Von den Herrschenden als Tauschware herabgesetzt, um diesen oder jenigen Großgrundbesitzer damit zu lohnen, erlebte die Basilikata erneut eine seiner vielen Zeiten der Armut. Die Lukanische Kirche hingegen war in einem so vollen Aufschwung, dass sie zu einem wichtigen Auftraggeber für viele Künstler wurde. Aus dieser Zeit stammt der unermessliche Reichtum an Kunstschätzen, heute noch nicht vollständig für die Allgemeinheit verfügbar. Ende des 18. Jahrhundert hatten die Aufklärung viele lukanische Denker gewonnen, die diese sogar mit Waffen verteidigt hätten.

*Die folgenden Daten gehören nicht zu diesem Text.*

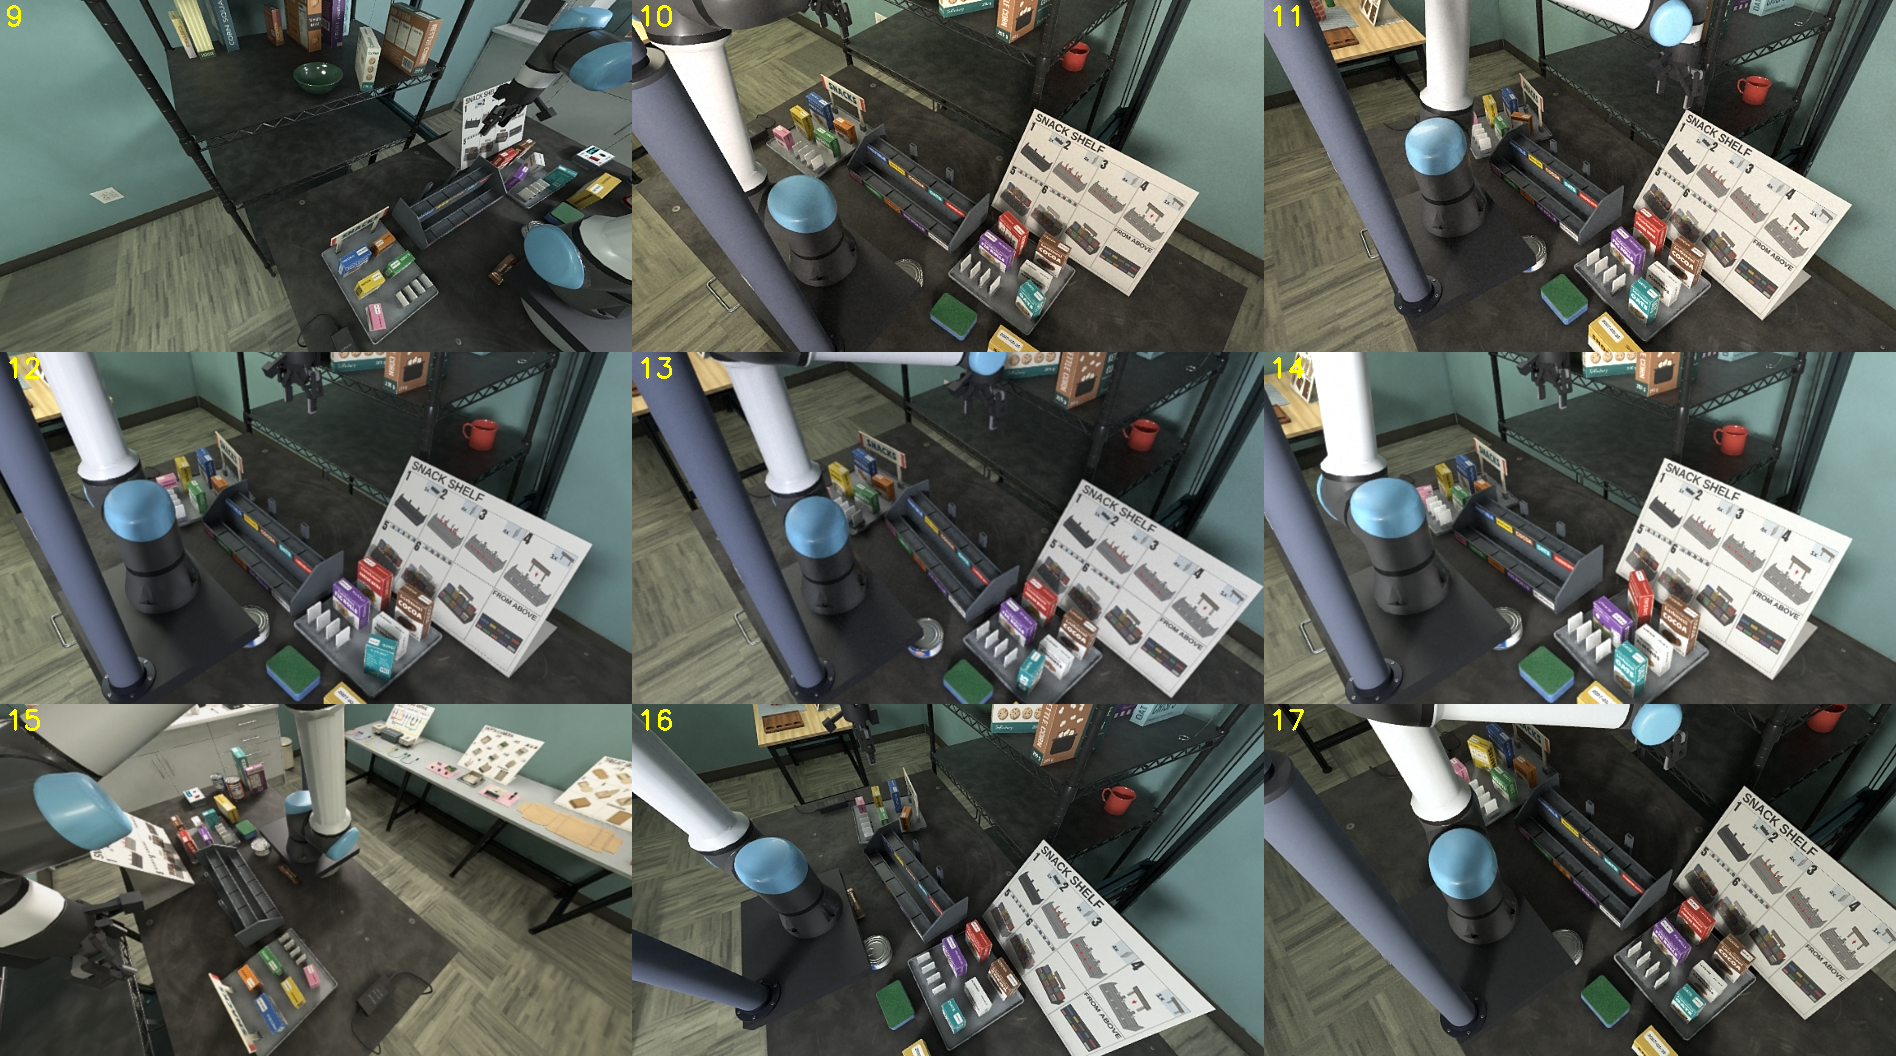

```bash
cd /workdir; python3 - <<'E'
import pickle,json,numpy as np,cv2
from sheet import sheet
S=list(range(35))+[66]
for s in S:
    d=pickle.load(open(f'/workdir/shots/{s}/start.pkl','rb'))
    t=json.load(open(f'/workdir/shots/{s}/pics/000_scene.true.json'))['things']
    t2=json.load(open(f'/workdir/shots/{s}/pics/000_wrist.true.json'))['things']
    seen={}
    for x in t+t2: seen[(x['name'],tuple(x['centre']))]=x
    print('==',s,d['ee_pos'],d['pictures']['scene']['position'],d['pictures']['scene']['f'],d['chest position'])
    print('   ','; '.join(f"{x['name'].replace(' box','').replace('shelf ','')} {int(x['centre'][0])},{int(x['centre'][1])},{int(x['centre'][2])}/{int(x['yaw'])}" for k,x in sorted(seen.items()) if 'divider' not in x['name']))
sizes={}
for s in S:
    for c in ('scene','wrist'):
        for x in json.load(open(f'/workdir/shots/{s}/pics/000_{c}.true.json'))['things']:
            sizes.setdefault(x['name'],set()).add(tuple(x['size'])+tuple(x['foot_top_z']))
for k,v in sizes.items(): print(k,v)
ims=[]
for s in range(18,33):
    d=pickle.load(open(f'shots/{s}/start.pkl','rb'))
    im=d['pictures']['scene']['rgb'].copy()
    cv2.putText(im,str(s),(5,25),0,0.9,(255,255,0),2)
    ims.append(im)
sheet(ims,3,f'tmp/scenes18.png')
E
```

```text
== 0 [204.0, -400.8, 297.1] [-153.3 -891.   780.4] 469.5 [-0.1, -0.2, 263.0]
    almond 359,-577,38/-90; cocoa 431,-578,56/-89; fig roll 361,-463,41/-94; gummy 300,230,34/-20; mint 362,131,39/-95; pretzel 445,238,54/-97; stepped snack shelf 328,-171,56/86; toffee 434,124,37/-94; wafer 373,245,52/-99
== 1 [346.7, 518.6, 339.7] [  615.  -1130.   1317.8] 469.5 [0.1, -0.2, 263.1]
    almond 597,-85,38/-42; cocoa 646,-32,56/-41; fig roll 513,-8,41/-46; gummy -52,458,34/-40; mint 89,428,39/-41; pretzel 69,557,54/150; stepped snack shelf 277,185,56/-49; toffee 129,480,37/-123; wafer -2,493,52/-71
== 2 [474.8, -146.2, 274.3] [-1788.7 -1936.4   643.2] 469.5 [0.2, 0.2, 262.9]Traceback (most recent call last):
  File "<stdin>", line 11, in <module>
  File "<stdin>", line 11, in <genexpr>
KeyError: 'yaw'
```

Die Gelegenheit bot sich mit der Ankunft der Franzosen in Neapel. Der Aufstand zog sich durch den ganzen Süden Italiens, und es wurde die Parthenopäische Republik gegründet. Aber die Franzosen und die einheimischen Denker wussten nicht die Bedürfnisse der Bevölkerung zu deuten, und verloren somit sofort dessen
Unterstützung. Wenige Jahre später kamen die Franzosen in den Süden und in die Basilicata zurück, um dort zehn Jahre lang zu bleiben, in denen sie eine moderne Legislatur und die Abschaffung der Großgrundbesitze einführten.
Aber die Reform hatte keinen Erfolg: die Bauern waren arm und mussten ihren Namen den reichen Landwirten leihen, weil diese mit ihrem Geld die angebotenen Grundstücke kaufen konnten.
Der Großgrundbesitz wurde nicht abgeschafft, er wechselte nur seinen Herrn.